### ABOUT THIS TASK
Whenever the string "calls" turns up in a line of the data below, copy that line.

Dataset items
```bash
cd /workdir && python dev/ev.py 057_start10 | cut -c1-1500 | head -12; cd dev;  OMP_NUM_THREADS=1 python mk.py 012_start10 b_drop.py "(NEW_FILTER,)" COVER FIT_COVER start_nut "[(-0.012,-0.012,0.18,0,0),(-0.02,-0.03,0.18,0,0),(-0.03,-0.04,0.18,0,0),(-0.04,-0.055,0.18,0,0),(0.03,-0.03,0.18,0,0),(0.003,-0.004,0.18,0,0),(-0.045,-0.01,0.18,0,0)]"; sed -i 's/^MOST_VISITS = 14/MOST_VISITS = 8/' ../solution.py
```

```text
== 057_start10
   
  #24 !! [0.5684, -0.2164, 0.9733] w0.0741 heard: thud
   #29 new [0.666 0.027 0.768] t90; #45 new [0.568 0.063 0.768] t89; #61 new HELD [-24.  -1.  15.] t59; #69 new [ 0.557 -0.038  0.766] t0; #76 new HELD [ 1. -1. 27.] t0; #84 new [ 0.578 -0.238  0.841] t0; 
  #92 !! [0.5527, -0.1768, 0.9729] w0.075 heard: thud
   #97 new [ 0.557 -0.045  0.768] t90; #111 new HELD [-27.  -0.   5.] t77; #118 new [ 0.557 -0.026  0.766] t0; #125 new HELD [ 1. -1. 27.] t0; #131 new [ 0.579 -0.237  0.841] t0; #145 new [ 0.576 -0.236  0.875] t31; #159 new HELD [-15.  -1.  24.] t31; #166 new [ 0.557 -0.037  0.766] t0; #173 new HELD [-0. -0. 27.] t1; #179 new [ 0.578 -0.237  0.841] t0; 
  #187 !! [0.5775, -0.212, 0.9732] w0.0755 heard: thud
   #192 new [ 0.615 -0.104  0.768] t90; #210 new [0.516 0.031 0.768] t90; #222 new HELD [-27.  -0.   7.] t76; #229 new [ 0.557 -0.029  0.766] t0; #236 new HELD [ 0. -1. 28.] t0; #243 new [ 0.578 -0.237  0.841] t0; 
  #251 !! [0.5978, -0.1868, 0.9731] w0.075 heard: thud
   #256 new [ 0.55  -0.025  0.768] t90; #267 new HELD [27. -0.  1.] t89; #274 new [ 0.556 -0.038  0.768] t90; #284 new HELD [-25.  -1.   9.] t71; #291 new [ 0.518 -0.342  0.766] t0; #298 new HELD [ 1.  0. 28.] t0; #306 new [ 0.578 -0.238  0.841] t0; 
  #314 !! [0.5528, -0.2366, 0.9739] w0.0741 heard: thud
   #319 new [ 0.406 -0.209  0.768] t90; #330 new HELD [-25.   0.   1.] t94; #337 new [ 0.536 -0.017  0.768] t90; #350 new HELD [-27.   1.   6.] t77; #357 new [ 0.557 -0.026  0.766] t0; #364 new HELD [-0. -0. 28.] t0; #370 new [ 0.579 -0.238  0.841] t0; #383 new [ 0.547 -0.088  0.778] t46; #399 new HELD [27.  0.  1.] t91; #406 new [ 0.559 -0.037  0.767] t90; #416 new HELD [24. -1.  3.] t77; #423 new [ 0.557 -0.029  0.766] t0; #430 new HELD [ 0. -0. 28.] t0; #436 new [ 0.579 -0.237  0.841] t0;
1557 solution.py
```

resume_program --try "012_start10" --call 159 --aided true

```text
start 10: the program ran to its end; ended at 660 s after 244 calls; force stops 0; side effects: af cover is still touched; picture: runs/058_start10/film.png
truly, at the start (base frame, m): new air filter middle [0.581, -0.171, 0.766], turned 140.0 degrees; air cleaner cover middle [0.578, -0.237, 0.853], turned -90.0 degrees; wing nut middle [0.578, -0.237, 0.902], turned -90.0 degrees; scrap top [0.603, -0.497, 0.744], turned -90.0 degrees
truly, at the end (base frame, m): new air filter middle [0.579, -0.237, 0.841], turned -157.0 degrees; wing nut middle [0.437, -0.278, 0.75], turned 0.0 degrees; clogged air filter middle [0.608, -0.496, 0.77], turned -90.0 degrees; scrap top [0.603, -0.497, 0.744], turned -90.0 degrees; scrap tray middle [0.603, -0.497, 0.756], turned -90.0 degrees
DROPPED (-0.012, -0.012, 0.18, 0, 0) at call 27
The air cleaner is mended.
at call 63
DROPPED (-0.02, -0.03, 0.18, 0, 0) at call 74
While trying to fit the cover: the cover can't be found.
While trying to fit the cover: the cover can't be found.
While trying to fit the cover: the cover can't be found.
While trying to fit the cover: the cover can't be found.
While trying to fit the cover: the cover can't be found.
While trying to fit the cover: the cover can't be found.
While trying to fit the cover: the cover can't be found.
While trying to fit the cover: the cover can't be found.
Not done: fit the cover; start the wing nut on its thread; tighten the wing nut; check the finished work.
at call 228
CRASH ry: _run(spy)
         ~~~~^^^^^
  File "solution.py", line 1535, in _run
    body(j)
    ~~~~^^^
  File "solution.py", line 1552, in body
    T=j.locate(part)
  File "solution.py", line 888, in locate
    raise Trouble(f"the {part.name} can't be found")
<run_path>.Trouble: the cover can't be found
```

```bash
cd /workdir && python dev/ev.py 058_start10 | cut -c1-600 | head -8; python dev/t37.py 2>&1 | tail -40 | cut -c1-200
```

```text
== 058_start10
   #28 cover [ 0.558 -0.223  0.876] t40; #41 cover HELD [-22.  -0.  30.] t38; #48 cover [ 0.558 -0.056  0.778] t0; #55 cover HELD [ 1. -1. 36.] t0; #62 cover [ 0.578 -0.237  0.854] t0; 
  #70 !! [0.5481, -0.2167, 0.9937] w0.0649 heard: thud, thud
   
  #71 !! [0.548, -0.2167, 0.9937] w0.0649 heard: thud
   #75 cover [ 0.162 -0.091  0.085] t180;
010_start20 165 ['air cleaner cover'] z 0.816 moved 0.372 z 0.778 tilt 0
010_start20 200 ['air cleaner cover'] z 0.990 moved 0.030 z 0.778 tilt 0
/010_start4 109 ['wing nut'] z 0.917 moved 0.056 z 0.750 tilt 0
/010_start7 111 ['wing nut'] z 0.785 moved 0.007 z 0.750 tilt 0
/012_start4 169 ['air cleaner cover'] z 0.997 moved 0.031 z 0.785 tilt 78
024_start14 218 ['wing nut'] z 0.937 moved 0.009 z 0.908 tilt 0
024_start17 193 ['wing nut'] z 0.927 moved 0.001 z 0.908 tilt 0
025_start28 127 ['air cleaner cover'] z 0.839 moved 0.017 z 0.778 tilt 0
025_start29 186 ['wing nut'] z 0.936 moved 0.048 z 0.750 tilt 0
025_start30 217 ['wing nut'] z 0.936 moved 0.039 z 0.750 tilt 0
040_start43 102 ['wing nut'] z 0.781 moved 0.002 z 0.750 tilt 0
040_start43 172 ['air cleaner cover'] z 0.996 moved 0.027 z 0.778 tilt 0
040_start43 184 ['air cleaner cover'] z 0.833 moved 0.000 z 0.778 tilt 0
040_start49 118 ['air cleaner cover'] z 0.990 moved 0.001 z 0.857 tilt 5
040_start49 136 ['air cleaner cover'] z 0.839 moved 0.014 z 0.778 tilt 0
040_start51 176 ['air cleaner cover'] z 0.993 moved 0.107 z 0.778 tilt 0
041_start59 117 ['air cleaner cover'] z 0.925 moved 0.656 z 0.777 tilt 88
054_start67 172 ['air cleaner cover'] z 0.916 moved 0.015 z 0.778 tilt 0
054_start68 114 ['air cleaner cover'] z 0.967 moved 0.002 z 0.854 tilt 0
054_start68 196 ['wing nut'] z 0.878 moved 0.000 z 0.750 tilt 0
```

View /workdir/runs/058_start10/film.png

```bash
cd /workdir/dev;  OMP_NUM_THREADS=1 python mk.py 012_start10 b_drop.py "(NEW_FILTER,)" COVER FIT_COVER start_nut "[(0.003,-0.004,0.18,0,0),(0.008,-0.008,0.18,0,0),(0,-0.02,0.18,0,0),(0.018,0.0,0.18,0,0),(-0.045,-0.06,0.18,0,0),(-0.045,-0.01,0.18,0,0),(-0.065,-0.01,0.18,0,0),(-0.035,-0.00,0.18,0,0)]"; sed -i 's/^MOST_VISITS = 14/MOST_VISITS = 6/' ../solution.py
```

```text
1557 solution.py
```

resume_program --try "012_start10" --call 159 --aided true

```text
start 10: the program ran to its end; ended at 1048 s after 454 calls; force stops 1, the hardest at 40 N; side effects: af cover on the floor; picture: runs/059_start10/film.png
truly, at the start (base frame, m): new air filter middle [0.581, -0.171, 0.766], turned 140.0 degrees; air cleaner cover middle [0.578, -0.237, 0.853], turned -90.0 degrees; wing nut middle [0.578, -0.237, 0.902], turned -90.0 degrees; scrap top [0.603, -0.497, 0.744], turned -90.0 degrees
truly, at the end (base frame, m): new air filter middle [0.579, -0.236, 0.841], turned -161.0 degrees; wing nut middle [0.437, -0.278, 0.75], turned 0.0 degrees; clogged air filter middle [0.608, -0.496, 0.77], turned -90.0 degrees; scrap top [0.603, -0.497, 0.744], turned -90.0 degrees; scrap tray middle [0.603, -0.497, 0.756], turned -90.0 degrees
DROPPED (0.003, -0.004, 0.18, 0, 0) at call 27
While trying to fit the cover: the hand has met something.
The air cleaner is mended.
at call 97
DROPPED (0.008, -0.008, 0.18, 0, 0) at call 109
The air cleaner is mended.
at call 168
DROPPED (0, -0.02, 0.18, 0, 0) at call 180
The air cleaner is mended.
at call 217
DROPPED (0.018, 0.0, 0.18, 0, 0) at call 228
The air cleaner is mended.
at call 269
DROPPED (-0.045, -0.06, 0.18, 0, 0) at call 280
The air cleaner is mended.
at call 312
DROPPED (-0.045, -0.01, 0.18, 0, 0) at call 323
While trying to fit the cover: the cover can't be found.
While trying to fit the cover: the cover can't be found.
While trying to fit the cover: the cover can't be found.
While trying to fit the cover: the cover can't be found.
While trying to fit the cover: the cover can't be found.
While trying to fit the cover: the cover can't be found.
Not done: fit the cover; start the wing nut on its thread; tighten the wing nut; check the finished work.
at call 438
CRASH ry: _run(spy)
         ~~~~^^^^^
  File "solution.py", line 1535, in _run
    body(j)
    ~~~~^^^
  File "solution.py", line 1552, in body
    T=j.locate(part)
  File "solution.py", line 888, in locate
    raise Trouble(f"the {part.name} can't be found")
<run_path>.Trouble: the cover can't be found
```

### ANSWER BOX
start 10: the program ran to its end; ended at 660 s after 244 calls; force stops 0; side effects: af cover is still touched; picture: runs/058_start10/film.png
start 10: the program ran to its end; ended at 1048 s after 454 calls; force stops 1, the hardest at 40 N; side effects: af cover on the floor; picture: runs/059_start10/film.png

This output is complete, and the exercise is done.